Depremden iki gün sonra ilan edilen OHAL, halkın ihtiyaçlarıni karşılamak için değil, alanda rejimin tekelini sağlamak, çalışmalarda muhalefet dahil rejim karşıtı güçleri bertaraf etmek içindir. OHAL’in kötüye kullanılmasının yeni uygulamalarıyla önümüzdeki günlerde de karşı karşıya geleceğimizden kuşkumuz yok.

Diğer taraftan Saray geleneksel ayrımcılık ve ötekileştirme tutumunu deprem anından başlayarak devam ettiriyor. Erdoğan Adana ve Hatay Büyük Şehir Belediye Başkanlarını diğer Belediye Başkanlarından farklı olarak aramaktan imtina etti. Özellikle Hatay’a yardım ve destek adına iki gün boyunca hiçbir şey gönderilmedi. Aksine, muhalefet belediyelerinin, HDK-HDP kriz koordinasyon ağının veya diğer halk güçlerinin organize ettiği yardımlara AFAD üzerinden el koymaya çalışıyor.

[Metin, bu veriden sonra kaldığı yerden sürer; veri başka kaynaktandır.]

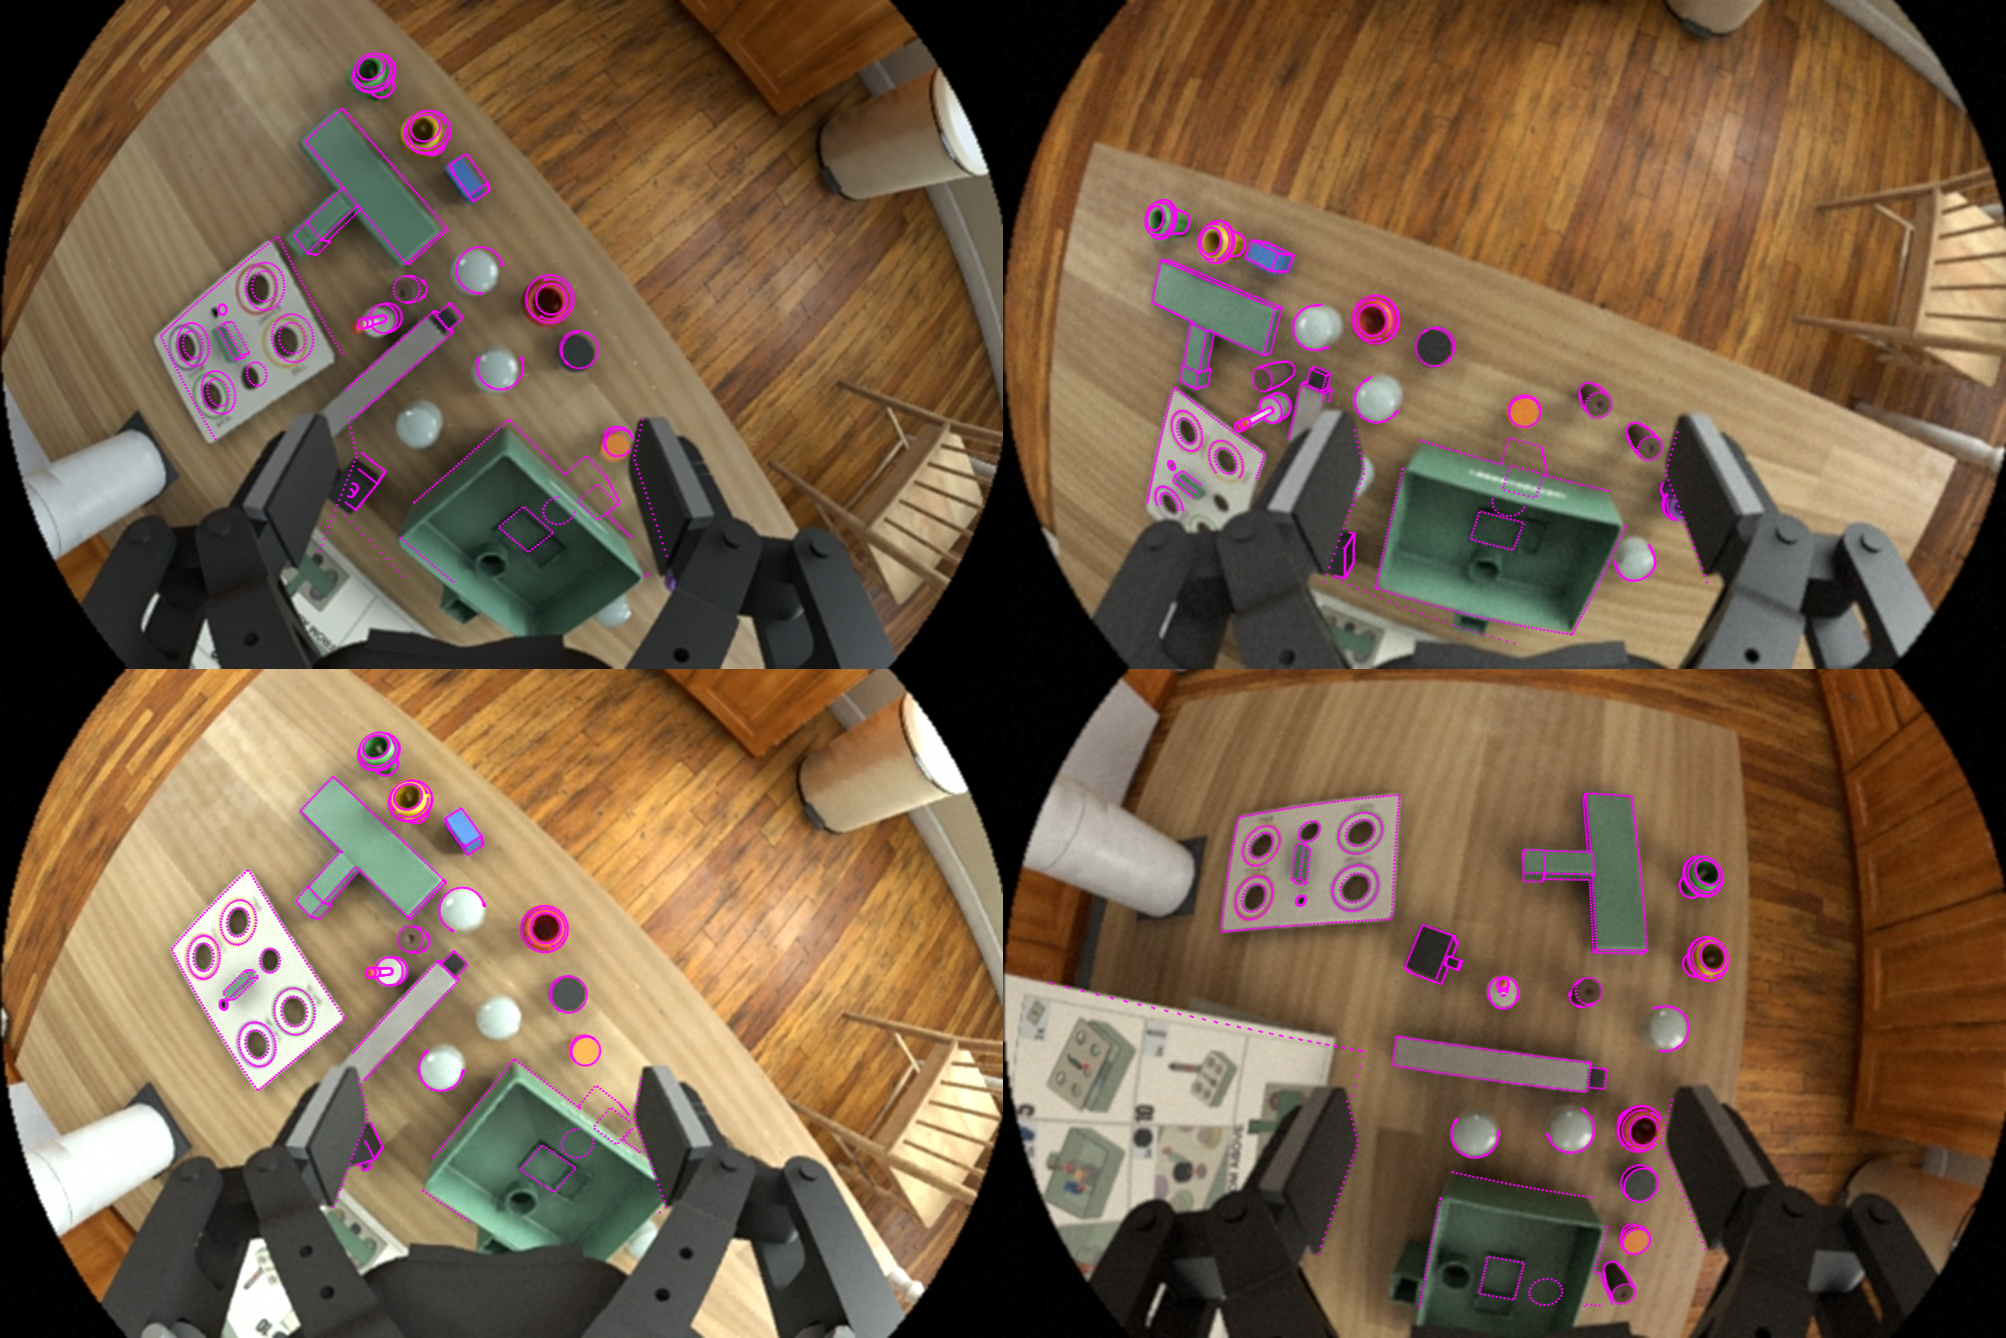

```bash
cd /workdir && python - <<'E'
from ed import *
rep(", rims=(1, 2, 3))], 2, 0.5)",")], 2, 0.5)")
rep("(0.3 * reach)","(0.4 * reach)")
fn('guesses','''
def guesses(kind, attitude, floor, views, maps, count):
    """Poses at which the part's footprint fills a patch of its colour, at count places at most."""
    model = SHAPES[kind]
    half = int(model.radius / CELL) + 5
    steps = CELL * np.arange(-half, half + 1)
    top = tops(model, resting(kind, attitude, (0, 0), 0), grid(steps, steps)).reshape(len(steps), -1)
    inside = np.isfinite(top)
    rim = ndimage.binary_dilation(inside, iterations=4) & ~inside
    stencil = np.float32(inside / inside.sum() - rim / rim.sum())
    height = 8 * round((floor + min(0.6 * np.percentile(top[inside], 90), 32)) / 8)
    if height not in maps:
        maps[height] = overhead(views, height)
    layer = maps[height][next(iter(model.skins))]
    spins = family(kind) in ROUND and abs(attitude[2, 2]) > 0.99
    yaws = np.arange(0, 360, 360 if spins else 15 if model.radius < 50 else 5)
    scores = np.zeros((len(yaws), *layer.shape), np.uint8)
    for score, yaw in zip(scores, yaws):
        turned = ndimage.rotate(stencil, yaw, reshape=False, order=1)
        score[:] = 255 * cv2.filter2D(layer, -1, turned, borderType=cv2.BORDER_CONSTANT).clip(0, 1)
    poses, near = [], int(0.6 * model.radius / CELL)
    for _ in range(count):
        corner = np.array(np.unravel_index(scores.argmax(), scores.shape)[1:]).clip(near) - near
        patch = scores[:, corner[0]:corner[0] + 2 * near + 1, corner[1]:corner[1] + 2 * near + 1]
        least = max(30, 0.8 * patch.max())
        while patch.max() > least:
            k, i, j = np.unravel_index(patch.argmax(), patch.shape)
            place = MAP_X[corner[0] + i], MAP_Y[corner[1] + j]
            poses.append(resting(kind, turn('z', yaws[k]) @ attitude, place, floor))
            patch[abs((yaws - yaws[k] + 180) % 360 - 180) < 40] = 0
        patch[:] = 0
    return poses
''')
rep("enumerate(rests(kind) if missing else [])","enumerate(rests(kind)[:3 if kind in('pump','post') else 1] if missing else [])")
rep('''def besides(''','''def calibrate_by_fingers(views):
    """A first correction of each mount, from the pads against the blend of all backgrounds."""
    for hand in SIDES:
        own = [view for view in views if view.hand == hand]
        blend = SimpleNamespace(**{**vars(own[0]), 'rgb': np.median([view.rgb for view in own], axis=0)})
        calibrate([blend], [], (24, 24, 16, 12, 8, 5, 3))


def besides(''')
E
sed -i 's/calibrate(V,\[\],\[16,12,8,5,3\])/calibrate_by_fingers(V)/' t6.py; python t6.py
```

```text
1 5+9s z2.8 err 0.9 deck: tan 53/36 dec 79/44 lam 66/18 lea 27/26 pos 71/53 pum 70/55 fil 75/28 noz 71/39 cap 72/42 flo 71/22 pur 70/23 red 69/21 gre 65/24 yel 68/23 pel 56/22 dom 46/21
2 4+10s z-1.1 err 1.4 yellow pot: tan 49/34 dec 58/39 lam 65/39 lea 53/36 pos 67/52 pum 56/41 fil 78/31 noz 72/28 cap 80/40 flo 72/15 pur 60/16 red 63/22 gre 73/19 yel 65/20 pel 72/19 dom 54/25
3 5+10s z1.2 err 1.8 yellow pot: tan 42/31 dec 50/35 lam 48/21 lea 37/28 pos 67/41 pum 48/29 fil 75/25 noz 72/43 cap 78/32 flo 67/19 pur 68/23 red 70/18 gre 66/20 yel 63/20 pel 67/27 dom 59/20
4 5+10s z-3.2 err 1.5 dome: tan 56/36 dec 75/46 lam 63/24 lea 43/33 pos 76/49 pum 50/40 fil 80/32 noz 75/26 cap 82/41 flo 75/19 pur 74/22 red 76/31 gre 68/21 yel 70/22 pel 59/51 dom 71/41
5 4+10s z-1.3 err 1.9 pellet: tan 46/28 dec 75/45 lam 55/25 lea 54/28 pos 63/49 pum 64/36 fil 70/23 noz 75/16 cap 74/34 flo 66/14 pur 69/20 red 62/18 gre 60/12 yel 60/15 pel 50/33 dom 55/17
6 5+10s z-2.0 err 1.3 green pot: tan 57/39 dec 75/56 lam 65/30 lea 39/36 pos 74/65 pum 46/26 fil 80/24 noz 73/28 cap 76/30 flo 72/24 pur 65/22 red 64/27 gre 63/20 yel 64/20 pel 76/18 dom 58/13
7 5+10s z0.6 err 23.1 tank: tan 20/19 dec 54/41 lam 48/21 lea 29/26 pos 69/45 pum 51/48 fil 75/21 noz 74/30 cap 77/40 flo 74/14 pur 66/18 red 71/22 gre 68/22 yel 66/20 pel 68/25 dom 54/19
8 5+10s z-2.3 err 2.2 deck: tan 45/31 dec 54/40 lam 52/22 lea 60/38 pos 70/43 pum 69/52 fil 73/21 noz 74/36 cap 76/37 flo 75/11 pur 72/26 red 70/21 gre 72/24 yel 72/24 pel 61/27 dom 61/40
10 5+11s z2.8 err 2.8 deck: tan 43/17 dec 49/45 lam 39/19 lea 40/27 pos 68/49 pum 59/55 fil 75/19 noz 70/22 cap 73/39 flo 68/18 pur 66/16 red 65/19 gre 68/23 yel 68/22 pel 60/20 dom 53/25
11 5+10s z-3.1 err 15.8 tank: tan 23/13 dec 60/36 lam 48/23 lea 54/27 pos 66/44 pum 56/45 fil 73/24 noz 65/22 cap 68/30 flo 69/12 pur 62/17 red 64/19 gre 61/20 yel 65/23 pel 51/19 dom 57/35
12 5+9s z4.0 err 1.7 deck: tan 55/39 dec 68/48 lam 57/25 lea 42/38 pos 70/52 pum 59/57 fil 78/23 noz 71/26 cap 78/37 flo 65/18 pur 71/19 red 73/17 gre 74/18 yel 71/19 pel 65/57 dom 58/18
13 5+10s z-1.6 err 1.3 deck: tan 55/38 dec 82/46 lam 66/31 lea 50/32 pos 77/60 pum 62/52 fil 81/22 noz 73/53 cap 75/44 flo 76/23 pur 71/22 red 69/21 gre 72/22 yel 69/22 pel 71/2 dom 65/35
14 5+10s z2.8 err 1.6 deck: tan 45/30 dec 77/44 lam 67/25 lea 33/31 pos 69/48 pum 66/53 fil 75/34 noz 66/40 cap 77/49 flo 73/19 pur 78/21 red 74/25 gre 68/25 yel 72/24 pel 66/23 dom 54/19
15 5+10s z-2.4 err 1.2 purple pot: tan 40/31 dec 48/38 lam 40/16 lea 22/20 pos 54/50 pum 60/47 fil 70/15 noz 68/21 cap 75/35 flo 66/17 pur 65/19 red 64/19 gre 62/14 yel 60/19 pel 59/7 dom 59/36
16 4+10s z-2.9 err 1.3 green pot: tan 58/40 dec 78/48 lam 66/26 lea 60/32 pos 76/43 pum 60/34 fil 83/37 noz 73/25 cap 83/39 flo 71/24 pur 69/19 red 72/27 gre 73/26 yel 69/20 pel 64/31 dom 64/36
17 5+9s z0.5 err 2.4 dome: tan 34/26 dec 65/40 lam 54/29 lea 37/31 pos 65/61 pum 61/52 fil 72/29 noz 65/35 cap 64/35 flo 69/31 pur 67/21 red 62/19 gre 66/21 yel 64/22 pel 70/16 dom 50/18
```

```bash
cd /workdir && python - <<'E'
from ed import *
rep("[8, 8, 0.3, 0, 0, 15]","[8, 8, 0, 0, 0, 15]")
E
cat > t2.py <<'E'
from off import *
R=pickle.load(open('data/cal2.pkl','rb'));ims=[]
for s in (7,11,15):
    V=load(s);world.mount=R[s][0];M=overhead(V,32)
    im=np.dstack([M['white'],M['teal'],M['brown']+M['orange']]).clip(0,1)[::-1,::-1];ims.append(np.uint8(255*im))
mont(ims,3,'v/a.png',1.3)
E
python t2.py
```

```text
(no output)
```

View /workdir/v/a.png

Bu tutum, Corona salgınında halka IBAN numarası gönderen, belediyelerin topladığı yardımlara el koyan ve yıllardır toplanan deprem vergilerini yağmalayan iktidar anlayışının devamıdır.

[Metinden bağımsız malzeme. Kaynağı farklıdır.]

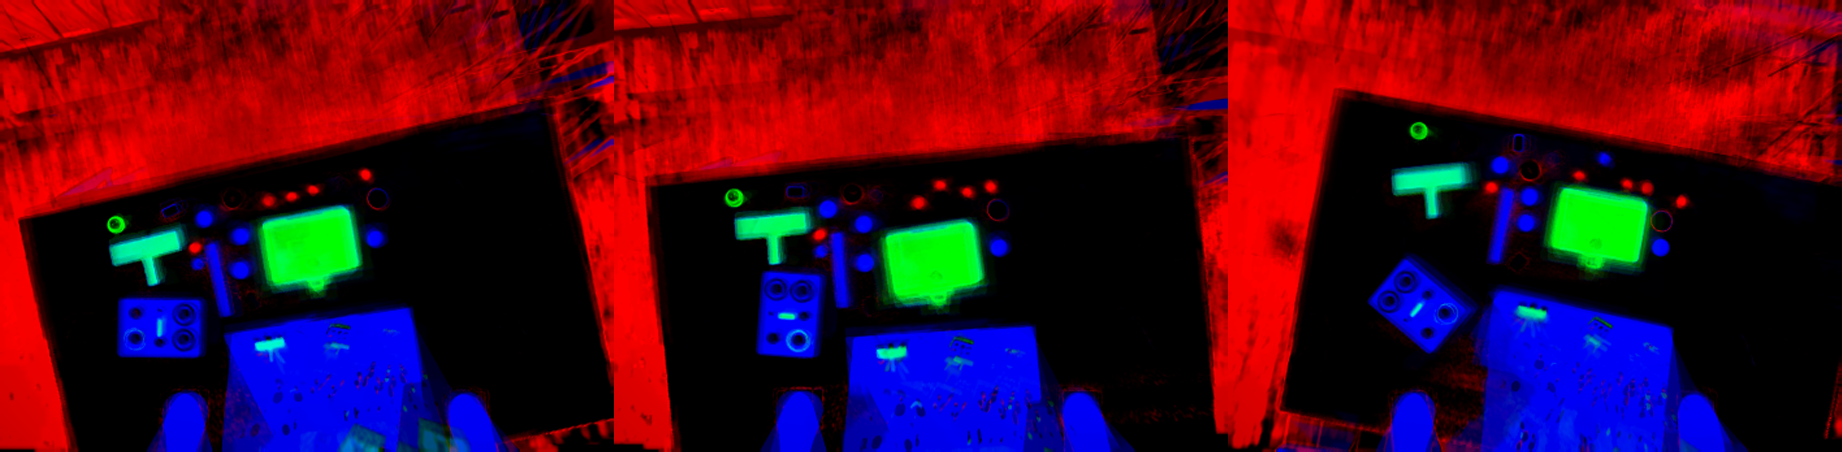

Halk güçleri her türlü engellemeye rağmen sahada çalışıyor. Bu çalışmaları ve yardımları daha güçlü bir birlikte davranma, organize olma ve dayanışma ile yürütmek için çaba harcamalıyız. Bu birlik ve dayanışmanın kalıcı temeller kazanması perspektifiyle davranmalıyız.

Pazarcık ve Elbistan merkezli depremler dolayısıyla ortaya çıkan öfkeyi, bilinç sıçramasını ve dayanışmayı hem deprem coğrafyasında, hem de destek ve dayanışma bilincinin vücut bulduğu her yerde yerel örgütlenmelerin, meclisleşmelerin zemini haline getirmeliyiz. Bu ihtiyaç ve imkan özellikle bir büyük deprem tehdidi altında yaşayan İstanbul basta olmak üzere Marmara bölgesi için mevcuttur.

Gün, gelişmelere geleceği inşa etme açısından yaklaşma günüdür.